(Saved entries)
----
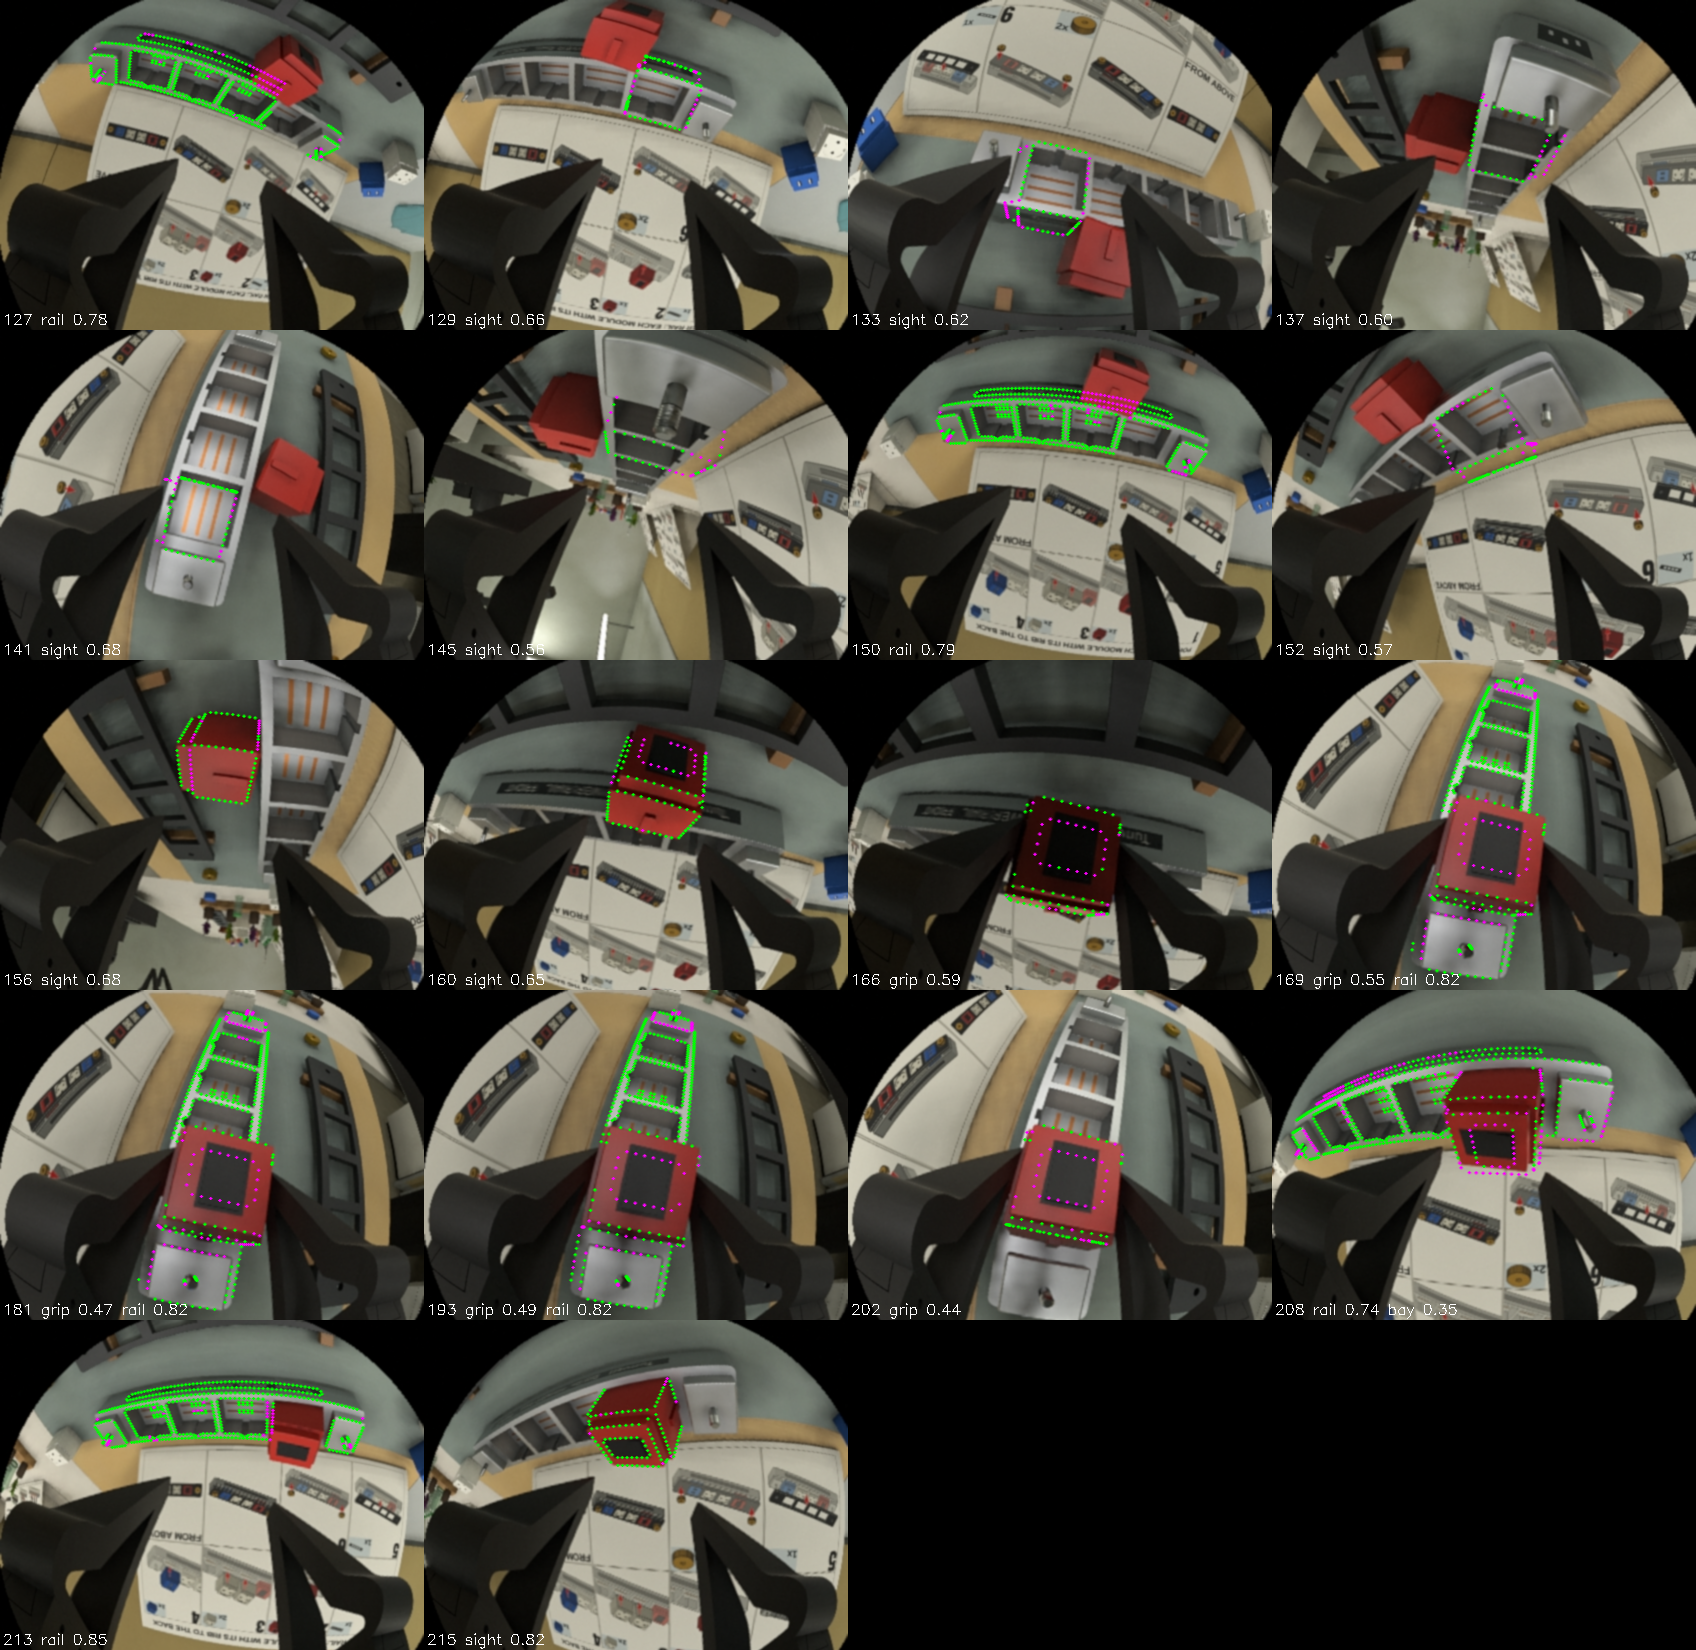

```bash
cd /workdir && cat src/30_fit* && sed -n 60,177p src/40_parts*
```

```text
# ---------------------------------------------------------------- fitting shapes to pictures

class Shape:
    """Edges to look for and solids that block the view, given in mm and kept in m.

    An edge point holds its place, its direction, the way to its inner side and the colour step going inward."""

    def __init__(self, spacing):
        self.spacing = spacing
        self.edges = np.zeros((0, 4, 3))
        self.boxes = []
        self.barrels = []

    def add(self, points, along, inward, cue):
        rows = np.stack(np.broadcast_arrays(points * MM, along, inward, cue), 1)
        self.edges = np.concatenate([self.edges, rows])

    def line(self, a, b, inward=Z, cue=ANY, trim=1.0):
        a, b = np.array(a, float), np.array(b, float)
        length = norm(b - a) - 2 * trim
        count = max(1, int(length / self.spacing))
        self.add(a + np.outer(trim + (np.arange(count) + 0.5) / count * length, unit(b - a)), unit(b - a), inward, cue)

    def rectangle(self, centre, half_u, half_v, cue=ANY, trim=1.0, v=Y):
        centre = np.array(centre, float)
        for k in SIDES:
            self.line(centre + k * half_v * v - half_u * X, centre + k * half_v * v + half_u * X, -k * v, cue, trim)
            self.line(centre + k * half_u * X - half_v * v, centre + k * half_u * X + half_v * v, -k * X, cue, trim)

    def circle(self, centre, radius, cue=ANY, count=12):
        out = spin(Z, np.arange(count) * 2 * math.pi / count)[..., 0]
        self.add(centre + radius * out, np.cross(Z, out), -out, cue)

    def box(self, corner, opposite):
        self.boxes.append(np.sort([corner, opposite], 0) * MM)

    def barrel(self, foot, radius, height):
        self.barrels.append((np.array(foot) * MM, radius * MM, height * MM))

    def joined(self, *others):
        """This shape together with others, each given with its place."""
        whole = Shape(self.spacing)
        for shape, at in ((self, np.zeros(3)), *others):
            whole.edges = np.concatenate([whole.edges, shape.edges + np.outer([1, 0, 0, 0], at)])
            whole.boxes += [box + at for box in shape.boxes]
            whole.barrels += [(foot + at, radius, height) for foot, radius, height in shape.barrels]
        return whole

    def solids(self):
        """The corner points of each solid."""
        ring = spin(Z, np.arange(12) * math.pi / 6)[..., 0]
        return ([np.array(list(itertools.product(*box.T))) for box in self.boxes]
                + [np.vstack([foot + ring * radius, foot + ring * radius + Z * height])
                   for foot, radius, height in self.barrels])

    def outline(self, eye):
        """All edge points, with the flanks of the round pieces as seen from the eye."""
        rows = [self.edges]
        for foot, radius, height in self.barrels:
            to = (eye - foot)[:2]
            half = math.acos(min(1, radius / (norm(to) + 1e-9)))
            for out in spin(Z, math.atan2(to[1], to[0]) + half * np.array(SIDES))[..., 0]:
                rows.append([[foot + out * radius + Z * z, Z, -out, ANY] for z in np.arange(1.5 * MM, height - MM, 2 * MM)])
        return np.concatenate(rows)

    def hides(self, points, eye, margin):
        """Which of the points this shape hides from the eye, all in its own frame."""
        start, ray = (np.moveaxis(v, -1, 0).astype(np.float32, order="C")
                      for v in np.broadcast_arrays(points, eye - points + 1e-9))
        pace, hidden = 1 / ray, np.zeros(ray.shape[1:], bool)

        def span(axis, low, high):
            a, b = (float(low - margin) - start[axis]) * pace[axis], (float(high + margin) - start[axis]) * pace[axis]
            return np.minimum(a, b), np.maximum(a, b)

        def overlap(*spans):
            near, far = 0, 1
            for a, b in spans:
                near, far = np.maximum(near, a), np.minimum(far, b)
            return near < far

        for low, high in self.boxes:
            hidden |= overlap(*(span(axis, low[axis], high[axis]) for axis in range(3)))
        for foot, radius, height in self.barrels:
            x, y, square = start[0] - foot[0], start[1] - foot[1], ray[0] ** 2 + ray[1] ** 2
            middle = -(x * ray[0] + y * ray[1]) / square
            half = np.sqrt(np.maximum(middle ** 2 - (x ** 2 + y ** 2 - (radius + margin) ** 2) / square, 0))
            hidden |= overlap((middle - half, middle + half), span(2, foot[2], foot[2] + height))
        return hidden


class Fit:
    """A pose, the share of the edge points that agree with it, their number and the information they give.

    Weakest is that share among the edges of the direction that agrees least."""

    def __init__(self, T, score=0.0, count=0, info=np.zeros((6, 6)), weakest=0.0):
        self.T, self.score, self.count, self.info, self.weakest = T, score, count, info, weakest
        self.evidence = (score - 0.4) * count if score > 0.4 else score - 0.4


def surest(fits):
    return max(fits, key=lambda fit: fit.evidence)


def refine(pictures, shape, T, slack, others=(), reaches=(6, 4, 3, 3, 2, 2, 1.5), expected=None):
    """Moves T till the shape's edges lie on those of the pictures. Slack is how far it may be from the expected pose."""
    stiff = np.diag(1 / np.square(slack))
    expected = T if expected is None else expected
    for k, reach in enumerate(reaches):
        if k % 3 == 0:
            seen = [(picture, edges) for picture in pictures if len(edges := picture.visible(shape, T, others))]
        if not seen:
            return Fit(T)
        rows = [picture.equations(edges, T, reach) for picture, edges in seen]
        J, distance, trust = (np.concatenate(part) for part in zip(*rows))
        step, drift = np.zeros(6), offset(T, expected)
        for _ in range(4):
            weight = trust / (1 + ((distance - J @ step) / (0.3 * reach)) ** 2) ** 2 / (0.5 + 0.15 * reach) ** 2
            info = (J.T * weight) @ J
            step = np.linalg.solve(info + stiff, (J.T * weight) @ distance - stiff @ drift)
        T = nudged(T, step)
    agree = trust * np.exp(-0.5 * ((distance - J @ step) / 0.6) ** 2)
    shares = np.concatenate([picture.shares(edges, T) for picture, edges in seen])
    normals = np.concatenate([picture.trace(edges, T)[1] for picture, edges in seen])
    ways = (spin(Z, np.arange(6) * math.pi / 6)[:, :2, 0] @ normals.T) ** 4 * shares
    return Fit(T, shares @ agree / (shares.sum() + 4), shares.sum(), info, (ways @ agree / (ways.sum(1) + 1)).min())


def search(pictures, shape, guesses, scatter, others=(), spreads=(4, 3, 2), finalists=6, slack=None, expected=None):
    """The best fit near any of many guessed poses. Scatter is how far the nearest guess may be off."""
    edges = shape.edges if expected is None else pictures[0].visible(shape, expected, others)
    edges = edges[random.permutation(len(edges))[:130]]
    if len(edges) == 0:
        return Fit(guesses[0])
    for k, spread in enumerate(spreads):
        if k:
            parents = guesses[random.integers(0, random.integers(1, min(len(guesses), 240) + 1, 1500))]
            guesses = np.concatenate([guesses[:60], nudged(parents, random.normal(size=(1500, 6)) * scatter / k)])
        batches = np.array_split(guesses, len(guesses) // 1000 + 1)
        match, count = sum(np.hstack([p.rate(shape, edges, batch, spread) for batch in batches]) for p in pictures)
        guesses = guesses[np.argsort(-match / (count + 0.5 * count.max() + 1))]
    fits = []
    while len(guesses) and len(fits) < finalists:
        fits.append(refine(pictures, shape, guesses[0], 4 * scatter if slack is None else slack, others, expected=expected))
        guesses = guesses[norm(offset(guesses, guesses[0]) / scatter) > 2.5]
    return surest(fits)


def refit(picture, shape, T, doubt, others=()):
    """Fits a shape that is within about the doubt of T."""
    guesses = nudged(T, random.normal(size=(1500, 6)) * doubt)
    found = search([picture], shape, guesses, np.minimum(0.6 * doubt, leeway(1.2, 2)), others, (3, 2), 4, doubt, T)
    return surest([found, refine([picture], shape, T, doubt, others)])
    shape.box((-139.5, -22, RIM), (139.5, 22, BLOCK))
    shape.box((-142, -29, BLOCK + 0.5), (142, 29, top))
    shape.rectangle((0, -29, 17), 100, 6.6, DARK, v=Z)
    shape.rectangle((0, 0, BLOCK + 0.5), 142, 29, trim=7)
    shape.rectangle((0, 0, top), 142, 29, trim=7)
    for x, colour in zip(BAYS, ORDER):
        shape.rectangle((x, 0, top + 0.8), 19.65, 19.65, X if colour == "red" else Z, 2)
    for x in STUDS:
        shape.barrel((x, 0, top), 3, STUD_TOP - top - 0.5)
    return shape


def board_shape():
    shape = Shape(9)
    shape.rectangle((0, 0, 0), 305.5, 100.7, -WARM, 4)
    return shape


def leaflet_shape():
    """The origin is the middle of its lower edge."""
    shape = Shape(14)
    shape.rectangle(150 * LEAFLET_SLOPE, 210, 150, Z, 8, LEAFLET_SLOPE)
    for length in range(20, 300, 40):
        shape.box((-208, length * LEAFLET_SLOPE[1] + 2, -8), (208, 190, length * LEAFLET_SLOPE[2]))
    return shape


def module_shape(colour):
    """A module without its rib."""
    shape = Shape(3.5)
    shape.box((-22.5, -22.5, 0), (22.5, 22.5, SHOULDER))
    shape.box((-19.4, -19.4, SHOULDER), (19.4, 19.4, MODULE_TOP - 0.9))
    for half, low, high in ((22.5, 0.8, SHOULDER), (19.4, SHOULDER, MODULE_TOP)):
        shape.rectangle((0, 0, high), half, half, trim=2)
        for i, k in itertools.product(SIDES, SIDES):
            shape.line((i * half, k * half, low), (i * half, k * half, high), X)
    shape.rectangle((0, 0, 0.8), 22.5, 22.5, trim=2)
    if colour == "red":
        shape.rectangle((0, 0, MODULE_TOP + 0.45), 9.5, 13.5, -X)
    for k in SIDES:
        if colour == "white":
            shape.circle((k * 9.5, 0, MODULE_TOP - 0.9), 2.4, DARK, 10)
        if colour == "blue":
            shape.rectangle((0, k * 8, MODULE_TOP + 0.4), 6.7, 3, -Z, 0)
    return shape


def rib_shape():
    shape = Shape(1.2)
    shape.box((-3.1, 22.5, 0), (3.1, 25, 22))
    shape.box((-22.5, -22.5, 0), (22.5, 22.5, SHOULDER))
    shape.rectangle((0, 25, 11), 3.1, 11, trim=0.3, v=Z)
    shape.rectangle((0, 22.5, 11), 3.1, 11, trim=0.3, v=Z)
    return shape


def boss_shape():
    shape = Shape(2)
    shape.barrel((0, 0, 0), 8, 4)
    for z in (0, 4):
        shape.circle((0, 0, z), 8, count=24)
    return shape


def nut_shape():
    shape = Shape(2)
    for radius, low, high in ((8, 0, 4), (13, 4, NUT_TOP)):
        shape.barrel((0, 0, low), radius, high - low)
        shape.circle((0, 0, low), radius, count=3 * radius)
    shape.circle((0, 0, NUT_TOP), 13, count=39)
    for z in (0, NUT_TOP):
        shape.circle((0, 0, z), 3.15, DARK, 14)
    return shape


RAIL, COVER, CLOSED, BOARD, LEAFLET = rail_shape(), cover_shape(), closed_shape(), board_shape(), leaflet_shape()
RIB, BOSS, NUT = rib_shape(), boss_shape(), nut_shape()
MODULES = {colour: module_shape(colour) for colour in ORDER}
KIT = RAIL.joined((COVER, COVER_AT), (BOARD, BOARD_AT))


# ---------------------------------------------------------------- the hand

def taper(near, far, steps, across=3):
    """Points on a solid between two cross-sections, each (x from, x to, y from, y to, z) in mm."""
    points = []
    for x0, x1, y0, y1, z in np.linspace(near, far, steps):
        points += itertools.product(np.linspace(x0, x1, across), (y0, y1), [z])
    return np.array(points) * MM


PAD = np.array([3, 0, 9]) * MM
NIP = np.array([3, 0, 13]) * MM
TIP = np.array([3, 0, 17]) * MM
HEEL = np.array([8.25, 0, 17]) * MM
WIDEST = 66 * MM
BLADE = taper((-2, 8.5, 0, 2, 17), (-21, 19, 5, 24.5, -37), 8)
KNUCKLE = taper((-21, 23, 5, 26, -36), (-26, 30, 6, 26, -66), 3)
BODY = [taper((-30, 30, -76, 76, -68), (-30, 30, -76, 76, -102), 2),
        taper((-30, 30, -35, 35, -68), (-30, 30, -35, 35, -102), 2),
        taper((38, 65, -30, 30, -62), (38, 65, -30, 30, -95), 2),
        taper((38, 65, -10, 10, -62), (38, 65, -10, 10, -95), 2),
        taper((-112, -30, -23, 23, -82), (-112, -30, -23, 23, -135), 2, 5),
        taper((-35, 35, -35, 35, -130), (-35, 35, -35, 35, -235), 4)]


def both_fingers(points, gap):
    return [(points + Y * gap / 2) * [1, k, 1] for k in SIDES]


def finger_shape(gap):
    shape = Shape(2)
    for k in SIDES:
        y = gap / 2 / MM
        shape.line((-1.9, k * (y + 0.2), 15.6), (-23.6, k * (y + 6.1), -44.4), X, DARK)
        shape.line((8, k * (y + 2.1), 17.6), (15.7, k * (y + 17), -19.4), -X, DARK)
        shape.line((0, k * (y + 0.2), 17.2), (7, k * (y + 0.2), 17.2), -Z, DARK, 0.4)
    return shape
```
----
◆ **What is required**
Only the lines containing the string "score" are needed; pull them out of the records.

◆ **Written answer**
    def __init__(self, T, score=0.0, count=0, info=np.zeros((6, 6)), weakest=0.0):
        self.T, self.score, self.count, self.info, self.weakest = T, score, count, info, weakest
        self.evidence = (score - 0.4) * count if score > 0.4 else score - 0.4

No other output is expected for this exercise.